On Mar 14, John Rippey, W3ULS said:
"To underscore Ed's point, I just came across the January '92 QST review of
the Ten-Tec Argonaut II/Delta II transceivers. The ARRL lab found IP3 of
the Argonaut to be -11 dbM while the Delta II IP3 tested at +2 dbM. Other
indices showed considerable variations as well. The reviewer, Dave Newkirk,
noted that the receiver portions of the two rigs were identical. He went on
to say: "The receiver variations we found . . . reflect sample-to-sample
variations in a single radio product."
It was a coincidence that ARRL had two radios with identical receivers to
go over since, as Ed states, ARRL usually tests only one sample.

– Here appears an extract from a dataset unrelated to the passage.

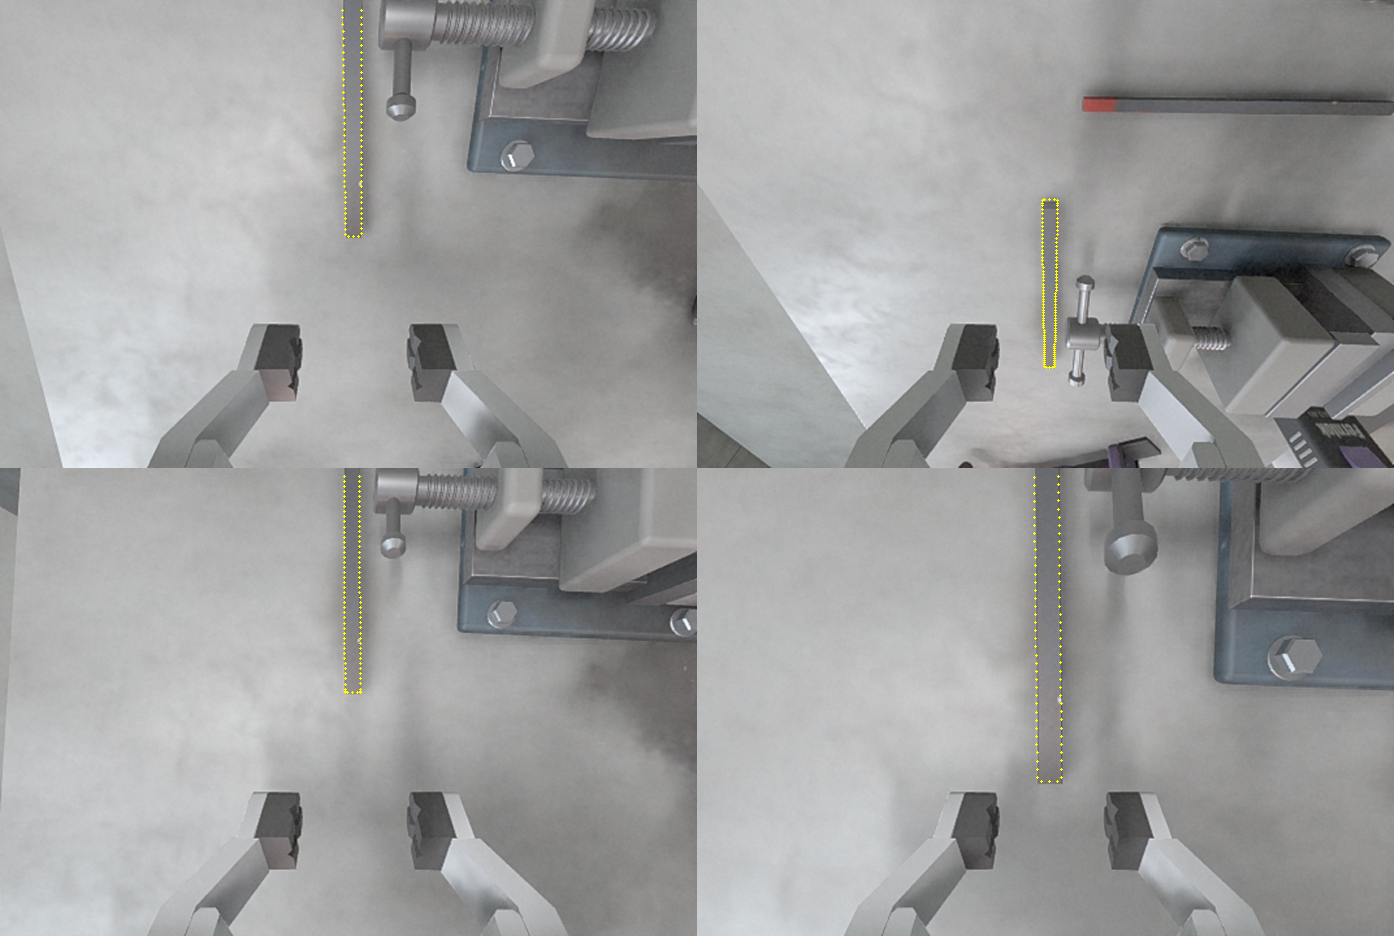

So the
variations noted by Dave Newkirk would have gone unreported otherwise."
Although the ARRL Lab nominally only tests a sample of one, I would say
that in the almost 6 years that I have been the Lab's Test Engineer,
for HF transceivers we have *frequently* looked at two rigs in any given
review, and in a couple of cases we have examined three (or more).
Now, these additional rigs don't go through the entire test battery of
course, but I always look at the "basic" performance on a couple of bands
(typically 80M and 20M), checking noise floor and dynamic range among
other things.
>From that experience, I can tell you that the noise floor and dynamic
range figures will vary roughly 3-5 dB. Greater variations do happen, but
that is rare in my experience. Keep in mind that with intercept point,
the variation will be greater because it is effected by differences in both
noise floor and IMD dynamic range. However, a 13 dB variation in IP3 is
greater than the usual amount of variation that I've seen, so I would
suggest that it be considered abnormal rather than typical.